Parmi les différents types de batteries, le lithium-ion est le plus populaire, représentant une part de marché massive de 44 %. Batteries Li-ion sont des batteries rechargeables qui sont le plus souvent utilisées dans le monde d'aujourd'hui, alimentant nos téléphones portables, ordinateurs portables et autres appareils électroniques grand public, en plus des véhicules électriques et des systèmes de stockage d'énergie.
Si les batteries lithium-ion offrent de nombreux avantages en termes de légèreté, de conductivité élevée et de densité énergétique élevée, leur durée de vie est problématique. La sécurité constitue un autre défi majeur, car elles contiennent un électrolyte liquide volatil, susceptible de s'enflammer en cas de dommage ou de surchauffe.
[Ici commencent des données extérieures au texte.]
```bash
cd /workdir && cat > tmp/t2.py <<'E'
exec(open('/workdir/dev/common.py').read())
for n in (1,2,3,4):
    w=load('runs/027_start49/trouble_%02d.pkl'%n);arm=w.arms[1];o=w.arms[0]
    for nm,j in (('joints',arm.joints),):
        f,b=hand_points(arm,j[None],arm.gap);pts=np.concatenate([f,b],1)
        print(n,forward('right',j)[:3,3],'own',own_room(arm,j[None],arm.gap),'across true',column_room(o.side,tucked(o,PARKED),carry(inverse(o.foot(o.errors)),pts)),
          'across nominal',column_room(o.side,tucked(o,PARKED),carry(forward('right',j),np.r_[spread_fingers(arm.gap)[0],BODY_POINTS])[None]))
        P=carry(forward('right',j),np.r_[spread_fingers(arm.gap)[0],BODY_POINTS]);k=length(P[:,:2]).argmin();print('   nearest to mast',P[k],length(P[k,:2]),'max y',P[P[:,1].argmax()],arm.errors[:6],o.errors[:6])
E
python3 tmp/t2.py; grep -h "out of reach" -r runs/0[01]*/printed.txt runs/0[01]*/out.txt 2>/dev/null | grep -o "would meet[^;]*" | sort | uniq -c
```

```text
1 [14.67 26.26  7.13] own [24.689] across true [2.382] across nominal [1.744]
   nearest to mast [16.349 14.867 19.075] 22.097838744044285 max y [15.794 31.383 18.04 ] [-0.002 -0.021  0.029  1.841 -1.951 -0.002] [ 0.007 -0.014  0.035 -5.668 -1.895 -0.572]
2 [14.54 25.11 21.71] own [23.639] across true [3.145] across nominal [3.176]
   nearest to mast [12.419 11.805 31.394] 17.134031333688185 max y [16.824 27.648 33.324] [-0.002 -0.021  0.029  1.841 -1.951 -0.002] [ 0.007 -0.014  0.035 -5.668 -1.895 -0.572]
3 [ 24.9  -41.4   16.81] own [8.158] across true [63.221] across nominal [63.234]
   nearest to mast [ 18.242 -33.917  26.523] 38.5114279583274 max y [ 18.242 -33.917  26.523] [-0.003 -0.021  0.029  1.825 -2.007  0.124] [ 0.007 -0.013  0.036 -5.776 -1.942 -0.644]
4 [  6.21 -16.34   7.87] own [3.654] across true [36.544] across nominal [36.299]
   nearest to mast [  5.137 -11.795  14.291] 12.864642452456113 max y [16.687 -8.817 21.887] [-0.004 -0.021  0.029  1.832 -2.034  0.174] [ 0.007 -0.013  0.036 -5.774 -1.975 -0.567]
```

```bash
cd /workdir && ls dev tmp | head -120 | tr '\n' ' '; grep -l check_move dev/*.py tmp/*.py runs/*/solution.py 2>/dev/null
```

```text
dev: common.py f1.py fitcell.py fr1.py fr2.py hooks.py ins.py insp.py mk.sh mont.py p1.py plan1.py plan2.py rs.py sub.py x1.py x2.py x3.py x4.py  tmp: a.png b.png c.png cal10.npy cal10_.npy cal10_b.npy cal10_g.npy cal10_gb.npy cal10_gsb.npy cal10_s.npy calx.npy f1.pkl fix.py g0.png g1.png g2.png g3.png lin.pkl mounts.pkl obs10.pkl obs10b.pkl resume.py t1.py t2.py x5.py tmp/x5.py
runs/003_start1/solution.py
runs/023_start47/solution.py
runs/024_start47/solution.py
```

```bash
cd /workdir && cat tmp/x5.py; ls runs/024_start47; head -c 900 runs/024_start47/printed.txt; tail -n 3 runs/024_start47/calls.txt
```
En conséquence, les batteries à l’état solide (SSB) sont apparues comme une alternative aux batteries à l’état liquide (LSB), qui utilisent des électrolytes solides pour éviter les fuites ou le dégagement de gaz.
Outre une sécurité accrue, ces batteries offrent également les avantages de la miniaturisation, de la légèreté, d'une charge plus rapide, d'une excellente efficacité d'emballage, d'un fonctionnement sur une large plage de températures et d'une longue durée de conservation.
Les batteries à semi-conducteurs ne sont pourtant pas une découverte récente. Leur apparition remonte au XIXe siècle, mais malgré leur ancienneté, leur utilisation reste limitée. La situation est en train de changer avec l'essor de l'électrification et le besoin d'alternatives plus performantes et plus sûres aux batteries Li-ion, largement répandues.
Face à l’intérêt renouvelé pour cette technologie, les chercheurs optimisent les batteries à semi-conducteurs grâce à une approche multidimensionnelle axée sur les matériaux, la structure et la conception de l’interface, ainsi que sur l’utilisation de techniques d’IA basées sur les données.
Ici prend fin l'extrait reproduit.